Named Query with Transaction

NamedQuery will not run. Keeps going to except. Runs and deletes as expected when tx = txID is removed.

def onMessageReceived(self, payload):
	# Get the selected row or rows.
	selRows = self.getSibling('Table').props.selection.data
	
	# Begin a transaction - do not delete unless all can be deleted
	txID = system.db.beginNamedQueryTransaction("SampleTestV2",database = "SampleTestV2")
	
	# If the user gave confirmation, we need to loop through all of them.
	for row in selRows:		             
	    # For each selected row, we need to get the value of the id column in that row.
	    productid = row["ProductID"]
	    try:
	    	# Use the id of the row to delete it from the database table.
	   		system.db.runNamedQuery("Configurations/DeleteProduct", {"ID":productid}, tx = txID)
	    except:
	    	self.getSibling("Status").props.text = "Could not delete. Selection(s) potentially referenced somewhere."
	    	system.db.rollbackTransaction(txID)
	    	system.db.closeTransaction(txID)
	    	
    self.getSibling("Status").props.text = "Successfully deleted"
	system.db.commitTransaction(txID)
	system.db.closeTransaction(txID)
		

Have you tried catching the exception and seeing what it is? It is hard to help without knowing what the exception is.

I have but do not know how to get the error and see it.

you could try printing the exception to the console like this:

import exceptions
import java.lang.Exception
try:
    # stuff you want to try
except (java.lang.Exception, Exception) as e:
    system.perspective.print(e)
    # whatever else you want to do in Except block

Edit typo in code

1 Like

I know that the recommendation is "Use Named Queries", and a lot of the times that is a good answer, but in some cases (for instance this one), a prep query is really the better tool for the job.

Imagine a user selects 10 rows for deletion, do you really want to run 10 quries against the database when you can just run 1?

What about if 5 different users select 2 rows? or 5 rows.

You should really loop through the selected rows gathering all of the ids, and then run a single query.

Just like @pascal.fragnoud showed you here:

1 Like

Let's say I do this: How can I assure they all get deleted, or none get deleted?

q = """
delete from your_table
where id in ({})
""".format(','.join('?' * len(selRows)))

system.db.runPrepUpdate(q, [product['ProductID'] for product in selRows])

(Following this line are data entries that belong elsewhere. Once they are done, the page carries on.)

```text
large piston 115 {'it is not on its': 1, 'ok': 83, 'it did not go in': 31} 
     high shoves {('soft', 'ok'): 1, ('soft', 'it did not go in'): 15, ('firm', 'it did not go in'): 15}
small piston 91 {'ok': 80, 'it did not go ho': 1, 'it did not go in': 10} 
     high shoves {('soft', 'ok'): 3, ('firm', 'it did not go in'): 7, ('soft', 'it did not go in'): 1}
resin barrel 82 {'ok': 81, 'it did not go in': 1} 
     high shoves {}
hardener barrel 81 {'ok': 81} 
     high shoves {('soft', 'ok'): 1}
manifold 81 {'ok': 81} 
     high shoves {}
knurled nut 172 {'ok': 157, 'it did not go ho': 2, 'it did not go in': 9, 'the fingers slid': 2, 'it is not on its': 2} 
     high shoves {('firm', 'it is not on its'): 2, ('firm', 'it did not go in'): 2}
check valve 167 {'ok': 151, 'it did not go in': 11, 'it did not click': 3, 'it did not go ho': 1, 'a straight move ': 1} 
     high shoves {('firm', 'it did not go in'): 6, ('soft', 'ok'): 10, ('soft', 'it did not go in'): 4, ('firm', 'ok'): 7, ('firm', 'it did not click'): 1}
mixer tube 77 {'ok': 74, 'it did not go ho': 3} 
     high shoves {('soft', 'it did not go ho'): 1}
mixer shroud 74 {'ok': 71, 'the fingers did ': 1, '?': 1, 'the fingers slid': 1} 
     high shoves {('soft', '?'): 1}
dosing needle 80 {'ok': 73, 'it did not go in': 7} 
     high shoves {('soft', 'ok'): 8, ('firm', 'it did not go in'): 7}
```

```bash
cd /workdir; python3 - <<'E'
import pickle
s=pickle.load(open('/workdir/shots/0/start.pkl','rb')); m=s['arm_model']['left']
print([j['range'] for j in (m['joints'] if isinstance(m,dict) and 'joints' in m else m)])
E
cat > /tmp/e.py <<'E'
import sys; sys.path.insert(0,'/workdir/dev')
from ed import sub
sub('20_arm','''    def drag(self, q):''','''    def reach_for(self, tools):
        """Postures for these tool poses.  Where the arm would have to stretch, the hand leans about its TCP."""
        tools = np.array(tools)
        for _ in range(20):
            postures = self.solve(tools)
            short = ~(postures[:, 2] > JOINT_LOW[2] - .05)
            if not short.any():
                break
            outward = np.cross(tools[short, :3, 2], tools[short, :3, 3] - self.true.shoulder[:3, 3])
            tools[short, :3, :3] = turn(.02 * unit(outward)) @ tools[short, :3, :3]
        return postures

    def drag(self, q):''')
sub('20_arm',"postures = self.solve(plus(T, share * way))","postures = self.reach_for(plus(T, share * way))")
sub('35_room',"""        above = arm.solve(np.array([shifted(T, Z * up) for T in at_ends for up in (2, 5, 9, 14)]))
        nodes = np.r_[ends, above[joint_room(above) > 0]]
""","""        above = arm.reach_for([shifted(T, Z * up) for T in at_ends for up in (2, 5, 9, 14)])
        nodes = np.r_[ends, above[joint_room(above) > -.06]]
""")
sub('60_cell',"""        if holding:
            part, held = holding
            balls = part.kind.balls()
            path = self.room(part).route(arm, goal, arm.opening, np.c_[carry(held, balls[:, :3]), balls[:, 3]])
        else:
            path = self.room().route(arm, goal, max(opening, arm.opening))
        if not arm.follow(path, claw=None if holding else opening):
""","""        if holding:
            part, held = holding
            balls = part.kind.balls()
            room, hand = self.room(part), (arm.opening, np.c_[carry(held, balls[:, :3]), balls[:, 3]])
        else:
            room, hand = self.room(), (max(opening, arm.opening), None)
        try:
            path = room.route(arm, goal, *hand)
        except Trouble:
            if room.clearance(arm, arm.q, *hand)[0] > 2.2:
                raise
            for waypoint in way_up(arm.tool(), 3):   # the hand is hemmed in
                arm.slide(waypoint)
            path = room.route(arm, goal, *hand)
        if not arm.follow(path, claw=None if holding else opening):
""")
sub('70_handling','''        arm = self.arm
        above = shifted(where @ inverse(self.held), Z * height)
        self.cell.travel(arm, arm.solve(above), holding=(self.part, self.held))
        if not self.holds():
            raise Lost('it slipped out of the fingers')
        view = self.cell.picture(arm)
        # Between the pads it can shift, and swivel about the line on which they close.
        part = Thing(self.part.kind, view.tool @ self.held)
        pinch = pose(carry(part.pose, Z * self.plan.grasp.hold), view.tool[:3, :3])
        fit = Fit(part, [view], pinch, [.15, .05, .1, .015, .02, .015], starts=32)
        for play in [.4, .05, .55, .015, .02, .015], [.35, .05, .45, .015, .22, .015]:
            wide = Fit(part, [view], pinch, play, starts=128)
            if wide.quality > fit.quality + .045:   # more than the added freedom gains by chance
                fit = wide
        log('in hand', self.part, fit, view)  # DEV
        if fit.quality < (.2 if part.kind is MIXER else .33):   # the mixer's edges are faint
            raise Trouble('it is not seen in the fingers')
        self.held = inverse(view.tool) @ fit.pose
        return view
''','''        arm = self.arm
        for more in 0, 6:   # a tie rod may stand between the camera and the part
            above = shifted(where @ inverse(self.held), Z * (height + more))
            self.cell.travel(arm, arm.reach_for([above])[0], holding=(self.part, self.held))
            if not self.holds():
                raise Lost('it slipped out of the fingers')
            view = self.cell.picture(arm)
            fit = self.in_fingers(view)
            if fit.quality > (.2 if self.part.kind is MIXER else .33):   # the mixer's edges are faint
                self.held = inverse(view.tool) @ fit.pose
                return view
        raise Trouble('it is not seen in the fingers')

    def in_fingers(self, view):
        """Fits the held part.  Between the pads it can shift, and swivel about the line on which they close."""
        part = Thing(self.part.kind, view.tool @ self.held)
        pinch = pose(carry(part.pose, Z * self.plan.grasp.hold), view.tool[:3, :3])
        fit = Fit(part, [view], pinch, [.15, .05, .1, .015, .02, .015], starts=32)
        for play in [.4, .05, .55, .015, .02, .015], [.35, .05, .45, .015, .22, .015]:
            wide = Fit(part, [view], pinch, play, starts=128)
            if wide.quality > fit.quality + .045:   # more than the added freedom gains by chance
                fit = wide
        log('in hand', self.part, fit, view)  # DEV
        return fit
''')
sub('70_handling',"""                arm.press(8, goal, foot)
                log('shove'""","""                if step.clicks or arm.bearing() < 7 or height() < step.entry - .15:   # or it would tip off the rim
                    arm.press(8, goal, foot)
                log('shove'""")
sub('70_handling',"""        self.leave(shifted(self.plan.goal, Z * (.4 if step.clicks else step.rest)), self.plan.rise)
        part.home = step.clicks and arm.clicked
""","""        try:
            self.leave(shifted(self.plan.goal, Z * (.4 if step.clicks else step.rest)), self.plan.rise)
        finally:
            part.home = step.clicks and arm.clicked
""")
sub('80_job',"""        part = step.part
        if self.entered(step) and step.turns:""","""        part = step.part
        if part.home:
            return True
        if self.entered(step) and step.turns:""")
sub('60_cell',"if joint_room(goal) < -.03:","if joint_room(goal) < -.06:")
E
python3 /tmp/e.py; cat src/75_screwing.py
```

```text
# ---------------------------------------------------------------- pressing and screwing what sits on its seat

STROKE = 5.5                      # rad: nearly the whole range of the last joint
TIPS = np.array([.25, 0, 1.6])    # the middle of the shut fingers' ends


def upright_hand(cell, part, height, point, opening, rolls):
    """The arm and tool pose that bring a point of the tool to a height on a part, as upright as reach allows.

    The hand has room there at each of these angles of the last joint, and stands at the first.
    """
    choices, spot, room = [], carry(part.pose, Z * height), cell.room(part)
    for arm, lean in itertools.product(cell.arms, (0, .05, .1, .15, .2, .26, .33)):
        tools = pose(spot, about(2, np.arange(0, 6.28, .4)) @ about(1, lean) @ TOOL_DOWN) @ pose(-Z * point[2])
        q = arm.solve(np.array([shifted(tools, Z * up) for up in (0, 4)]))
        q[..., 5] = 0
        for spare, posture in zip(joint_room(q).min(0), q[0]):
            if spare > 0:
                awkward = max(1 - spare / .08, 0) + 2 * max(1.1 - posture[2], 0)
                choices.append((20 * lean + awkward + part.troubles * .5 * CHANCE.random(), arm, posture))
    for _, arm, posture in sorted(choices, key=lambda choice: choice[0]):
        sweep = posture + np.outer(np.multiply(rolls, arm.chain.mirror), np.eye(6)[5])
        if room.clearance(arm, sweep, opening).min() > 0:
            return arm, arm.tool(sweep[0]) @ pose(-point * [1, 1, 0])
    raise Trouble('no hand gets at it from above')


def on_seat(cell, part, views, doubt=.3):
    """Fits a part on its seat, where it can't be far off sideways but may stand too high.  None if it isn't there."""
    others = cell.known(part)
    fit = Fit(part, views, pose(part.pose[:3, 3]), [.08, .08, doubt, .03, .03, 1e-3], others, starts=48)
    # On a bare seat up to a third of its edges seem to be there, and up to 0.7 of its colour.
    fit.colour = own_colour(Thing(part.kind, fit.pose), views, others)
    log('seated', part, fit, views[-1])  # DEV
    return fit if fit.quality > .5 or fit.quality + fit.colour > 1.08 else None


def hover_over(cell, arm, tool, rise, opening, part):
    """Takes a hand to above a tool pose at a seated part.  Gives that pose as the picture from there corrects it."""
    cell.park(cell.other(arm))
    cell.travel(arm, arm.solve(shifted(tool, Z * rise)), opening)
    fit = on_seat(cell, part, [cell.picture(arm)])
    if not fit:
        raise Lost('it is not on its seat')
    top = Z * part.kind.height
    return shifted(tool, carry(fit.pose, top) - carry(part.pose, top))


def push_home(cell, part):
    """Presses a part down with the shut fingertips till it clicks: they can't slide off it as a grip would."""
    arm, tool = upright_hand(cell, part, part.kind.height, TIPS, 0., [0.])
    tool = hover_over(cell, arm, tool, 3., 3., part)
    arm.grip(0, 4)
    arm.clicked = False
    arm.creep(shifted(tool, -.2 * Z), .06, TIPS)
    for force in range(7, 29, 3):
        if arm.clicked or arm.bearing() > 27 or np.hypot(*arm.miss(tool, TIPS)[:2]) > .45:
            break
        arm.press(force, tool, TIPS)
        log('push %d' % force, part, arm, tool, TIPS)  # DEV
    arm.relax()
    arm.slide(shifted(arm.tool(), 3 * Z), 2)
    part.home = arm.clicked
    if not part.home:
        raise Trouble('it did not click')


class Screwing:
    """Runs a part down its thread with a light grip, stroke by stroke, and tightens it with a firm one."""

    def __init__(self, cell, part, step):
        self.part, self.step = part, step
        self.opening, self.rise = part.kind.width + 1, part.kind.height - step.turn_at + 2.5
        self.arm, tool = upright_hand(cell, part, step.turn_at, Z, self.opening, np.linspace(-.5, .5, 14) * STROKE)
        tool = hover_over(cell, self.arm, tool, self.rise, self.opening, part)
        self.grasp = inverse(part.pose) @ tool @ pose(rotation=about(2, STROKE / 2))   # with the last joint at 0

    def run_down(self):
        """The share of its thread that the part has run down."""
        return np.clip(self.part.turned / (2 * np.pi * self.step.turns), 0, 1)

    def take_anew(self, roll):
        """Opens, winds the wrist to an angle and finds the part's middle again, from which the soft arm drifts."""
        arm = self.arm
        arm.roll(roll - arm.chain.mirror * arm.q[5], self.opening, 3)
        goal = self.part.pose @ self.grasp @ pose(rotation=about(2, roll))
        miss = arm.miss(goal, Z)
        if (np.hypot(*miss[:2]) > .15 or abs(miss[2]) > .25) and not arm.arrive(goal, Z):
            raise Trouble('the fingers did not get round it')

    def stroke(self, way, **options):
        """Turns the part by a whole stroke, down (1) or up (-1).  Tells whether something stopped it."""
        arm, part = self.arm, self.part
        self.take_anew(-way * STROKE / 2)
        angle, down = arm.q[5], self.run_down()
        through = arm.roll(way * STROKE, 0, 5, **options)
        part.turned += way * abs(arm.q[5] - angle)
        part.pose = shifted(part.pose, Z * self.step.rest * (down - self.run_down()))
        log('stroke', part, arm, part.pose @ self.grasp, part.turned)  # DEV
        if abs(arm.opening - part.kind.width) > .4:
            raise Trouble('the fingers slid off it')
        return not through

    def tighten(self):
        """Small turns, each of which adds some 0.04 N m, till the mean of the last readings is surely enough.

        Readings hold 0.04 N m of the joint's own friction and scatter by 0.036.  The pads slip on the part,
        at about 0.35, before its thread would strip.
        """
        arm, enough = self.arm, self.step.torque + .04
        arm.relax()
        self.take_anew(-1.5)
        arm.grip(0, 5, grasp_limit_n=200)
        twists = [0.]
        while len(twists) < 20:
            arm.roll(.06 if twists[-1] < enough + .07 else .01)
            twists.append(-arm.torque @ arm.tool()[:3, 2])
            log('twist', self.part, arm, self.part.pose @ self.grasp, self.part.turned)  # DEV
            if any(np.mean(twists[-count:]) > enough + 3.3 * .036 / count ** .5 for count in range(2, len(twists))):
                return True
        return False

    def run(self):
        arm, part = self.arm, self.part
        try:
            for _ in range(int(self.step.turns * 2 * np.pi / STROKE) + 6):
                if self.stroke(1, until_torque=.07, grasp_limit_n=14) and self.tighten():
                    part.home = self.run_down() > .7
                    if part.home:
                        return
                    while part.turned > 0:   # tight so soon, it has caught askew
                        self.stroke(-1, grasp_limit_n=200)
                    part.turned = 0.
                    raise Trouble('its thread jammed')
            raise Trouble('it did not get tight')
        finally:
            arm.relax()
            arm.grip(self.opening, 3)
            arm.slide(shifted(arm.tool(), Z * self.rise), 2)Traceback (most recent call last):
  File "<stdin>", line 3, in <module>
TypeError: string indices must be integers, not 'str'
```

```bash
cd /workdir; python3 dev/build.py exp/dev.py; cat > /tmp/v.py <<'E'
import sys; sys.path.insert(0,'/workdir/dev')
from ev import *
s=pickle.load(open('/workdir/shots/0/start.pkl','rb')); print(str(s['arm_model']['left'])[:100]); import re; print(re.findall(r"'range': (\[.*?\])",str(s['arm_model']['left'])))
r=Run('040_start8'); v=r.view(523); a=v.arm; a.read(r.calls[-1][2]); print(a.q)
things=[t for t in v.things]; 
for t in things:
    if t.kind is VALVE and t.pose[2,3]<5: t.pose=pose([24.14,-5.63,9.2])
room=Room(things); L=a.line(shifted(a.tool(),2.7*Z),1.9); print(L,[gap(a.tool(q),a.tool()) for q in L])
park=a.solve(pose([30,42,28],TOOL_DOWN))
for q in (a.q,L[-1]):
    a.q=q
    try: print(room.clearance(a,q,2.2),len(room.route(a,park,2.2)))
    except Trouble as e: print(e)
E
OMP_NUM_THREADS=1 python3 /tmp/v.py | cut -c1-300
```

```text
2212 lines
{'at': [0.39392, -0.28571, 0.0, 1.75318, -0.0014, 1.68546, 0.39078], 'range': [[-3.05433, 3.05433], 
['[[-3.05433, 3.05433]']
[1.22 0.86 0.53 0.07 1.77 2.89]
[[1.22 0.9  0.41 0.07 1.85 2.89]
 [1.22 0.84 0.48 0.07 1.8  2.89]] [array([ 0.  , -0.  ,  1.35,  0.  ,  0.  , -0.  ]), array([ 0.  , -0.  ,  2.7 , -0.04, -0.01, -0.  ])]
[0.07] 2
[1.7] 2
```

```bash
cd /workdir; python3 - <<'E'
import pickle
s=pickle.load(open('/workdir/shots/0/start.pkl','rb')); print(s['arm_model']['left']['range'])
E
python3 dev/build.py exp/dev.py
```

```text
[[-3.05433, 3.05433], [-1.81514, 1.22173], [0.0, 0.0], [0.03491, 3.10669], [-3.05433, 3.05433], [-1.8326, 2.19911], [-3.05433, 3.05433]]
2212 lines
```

runPrepUpdate returns the number of rows affected, so if it is zero then nothing was deleted.

What if I did not want it to delete any row unless every row was able to be deleted?

You would use system.db.beginTransaction to get a tx id then use that with your prepUpdates. If something fails you can rollback or if all is well then commit and close the transaction.

system.db - Ignition User Manual 8.1 - Ignition Documentation (inductiveautomation.com)

Thats what I am thinking, but how do I know if it fails, a try and except???

What database do you use in the named query? vs the one in beginNamedQueryTransaction?

The same database

As you specify the project in beginNamedQueryTransaction, can you try to specify the project in runNamedQuery also?

Depends on what you call a fail.

It's usually a good idea to catch exceptions (note that in this case you'll need to catch java's exceptions, or throwable), something like

from java.lang import Throwable

open_transaction()
try:
  your_queries
except Throwable as e:
  rollback_transaction()
else:
  commit_transaction()
finally:
  close_transaction()

But not all unsuccessful operations raise an error, so it's up to you to do whatever check is necessary.

Would this not rollback all the ones that raise an exception and commit the ones that do not ?

He could check the number of expected rows affected with what were actually affected by the prepUpdate, then rollback if they don't match.

Here is a good post to look at
Script Benchmarking with Decorators Example - Ignition - Inductive Automation Forum

It's all or nothing with the transaction, it's not individual transactions, it's individual queries inside one transaction, if anything fails everything inside the transaction will rollback unless you break them up into multiple transactions.

2 Likes

Nope, it rolls back the ENTIRE transaction.